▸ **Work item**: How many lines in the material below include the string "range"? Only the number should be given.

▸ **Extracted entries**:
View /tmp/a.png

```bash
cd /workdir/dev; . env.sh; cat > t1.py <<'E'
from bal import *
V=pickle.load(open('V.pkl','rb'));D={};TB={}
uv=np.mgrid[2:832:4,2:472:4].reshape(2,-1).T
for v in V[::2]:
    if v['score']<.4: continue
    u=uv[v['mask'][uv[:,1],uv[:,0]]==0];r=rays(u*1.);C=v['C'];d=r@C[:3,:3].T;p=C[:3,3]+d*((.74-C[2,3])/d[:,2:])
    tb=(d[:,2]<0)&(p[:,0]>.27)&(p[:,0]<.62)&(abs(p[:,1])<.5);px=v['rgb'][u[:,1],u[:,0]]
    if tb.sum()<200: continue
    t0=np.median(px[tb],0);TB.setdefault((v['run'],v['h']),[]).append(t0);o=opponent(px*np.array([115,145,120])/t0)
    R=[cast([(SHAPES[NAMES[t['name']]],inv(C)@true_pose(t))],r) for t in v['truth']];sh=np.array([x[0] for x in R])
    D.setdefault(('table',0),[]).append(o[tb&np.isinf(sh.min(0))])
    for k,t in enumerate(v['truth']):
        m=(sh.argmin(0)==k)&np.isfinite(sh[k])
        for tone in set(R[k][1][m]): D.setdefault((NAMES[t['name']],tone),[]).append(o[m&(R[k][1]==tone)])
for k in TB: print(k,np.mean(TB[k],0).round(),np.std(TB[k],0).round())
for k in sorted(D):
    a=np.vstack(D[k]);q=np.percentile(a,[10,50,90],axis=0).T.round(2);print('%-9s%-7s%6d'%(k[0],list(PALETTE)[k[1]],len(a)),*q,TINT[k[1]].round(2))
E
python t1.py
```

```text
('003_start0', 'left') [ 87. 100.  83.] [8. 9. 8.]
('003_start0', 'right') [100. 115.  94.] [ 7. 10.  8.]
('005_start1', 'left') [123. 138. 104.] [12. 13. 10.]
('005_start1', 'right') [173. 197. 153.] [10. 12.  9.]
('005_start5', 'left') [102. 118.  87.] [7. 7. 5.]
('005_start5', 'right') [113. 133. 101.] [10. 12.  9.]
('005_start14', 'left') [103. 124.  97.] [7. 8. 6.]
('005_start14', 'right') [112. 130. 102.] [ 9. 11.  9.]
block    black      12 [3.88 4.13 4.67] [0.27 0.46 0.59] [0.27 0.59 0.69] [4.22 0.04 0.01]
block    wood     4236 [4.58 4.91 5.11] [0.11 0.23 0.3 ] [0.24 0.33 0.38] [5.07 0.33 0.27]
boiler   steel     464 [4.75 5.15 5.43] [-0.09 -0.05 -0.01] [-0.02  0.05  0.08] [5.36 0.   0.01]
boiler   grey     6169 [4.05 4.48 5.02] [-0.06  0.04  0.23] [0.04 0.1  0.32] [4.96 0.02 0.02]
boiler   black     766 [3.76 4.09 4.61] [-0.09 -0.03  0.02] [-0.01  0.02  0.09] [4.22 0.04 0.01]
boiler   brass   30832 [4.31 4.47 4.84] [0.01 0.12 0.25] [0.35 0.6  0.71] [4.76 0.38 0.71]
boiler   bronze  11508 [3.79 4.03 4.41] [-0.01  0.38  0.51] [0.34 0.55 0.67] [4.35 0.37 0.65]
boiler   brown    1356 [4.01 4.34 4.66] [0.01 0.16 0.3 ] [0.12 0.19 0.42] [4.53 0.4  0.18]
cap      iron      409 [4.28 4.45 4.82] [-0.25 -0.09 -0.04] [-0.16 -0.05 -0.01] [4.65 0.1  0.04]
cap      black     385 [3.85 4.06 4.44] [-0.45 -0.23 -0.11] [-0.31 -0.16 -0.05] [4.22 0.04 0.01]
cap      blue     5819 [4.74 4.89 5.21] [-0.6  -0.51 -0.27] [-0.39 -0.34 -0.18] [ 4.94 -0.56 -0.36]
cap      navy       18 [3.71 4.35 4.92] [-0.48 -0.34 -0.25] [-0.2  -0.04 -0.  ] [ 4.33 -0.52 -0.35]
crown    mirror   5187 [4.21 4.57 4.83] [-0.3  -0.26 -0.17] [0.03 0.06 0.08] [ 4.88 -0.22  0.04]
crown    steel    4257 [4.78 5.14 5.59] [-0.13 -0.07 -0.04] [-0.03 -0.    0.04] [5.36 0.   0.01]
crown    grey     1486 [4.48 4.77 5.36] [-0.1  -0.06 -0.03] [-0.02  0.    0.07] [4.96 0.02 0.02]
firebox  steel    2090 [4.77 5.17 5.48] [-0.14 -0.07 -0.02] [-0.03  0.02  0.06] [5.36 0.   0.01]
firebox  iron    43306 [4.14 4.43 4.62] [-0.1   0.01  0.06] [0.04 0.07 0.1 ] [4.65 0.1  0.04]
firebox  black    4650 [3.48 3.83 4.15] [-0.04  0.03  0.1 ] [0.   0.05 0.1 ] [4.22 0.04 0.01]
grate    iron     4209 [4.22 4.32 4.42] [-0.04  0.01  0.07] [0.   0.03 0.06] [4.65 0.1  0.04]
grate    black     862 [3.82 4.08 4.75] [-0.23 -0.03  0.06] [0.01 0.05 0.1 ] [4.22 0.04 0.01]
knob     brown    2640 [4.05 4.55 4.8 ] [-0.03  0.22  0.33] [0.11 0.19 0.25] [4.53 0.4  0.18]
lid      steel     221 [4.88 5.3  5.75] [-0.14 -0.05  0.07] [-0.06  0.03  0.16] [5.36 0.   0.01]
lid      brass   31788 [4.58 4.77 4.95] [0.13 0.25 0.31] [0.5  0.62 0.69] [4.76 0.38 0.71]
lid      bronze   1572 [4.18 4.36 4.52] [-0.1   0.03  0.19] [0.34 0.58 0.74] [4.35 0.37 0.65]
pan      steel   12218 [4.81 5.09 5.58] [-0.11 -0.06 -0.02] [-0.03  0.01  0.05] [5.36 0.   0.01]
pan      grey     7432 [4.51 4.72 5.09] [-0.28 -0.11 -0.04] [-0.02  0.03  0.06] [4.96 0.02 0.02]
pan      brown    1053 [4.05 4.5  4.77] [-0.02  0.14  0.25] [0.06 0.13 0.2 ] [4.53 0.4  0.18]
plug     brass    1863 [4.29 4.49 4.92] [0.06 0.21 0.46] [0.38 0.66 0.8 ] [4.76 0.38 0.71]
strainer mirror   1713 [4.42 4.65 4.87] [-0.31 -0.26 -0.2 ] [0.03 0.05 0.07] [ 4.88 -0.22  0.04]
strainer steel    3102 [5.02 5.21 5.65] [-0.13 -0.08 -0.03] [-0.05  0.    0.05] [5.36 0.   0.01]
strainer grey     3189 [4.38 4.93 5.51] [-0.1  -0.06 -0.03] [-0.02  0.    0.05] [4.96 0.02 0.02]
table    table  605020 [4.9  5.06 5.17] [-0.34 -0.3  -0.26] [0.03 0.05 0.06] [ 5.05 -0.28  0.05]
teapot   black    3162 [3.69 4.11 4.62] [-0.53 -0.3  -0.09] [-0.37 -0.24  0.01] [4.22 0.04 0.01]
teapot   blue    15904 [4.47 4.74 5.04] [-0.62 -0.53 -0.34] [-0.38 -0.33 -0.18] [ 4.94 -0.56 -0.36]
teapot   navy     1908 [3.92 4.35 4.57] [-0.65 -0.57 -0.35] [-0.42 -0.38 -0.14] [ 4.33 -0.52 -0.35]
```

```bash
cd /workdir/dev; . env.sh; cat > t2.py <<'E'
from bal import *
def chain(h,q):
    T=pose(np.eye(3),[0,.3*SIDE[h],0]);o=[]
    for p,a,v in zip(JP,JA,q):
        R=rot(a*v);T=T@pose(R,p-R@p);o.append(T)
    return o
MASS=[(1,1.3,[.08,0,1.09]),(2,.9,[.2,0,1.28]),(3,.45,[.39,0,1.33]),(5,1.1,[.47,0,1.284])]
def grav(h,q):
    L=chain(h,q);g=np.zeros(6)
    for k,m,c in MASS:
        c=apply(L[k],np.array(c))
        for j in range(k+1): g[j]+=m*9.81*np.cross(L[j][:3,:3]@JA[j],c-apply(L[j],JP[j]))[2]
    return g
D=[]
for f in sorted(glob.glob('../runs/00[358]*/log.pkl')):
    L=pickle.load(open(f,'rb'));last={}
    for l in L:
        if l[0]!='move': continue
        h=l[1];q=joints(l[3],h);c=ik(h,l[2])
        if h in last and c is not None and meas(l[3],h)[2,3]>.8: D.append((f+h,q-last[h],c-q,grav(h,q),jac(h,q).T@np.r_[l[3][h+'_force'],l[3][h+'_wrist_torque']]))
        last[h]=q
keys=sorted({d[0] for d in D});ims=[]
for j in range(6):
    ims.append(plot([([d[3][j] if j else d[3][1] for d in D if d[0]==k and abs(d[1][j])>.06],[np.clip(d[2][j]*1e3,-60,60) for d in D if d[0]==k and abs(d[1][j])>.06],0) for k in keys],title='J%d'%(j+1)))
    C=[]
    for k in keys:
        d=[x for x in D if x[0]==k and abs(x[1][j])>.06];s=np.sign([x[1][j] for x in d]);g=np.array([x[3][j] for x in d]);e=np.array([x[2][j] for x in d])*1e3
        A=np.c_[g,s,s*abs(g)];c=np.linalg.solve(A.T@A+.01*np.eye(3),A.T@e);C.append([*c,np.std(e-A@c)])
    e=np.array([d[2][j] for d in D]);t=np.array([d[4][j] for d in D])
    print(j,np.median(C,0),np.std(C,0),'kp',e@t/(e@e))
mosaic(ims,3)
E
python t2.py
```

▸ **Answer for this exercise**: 2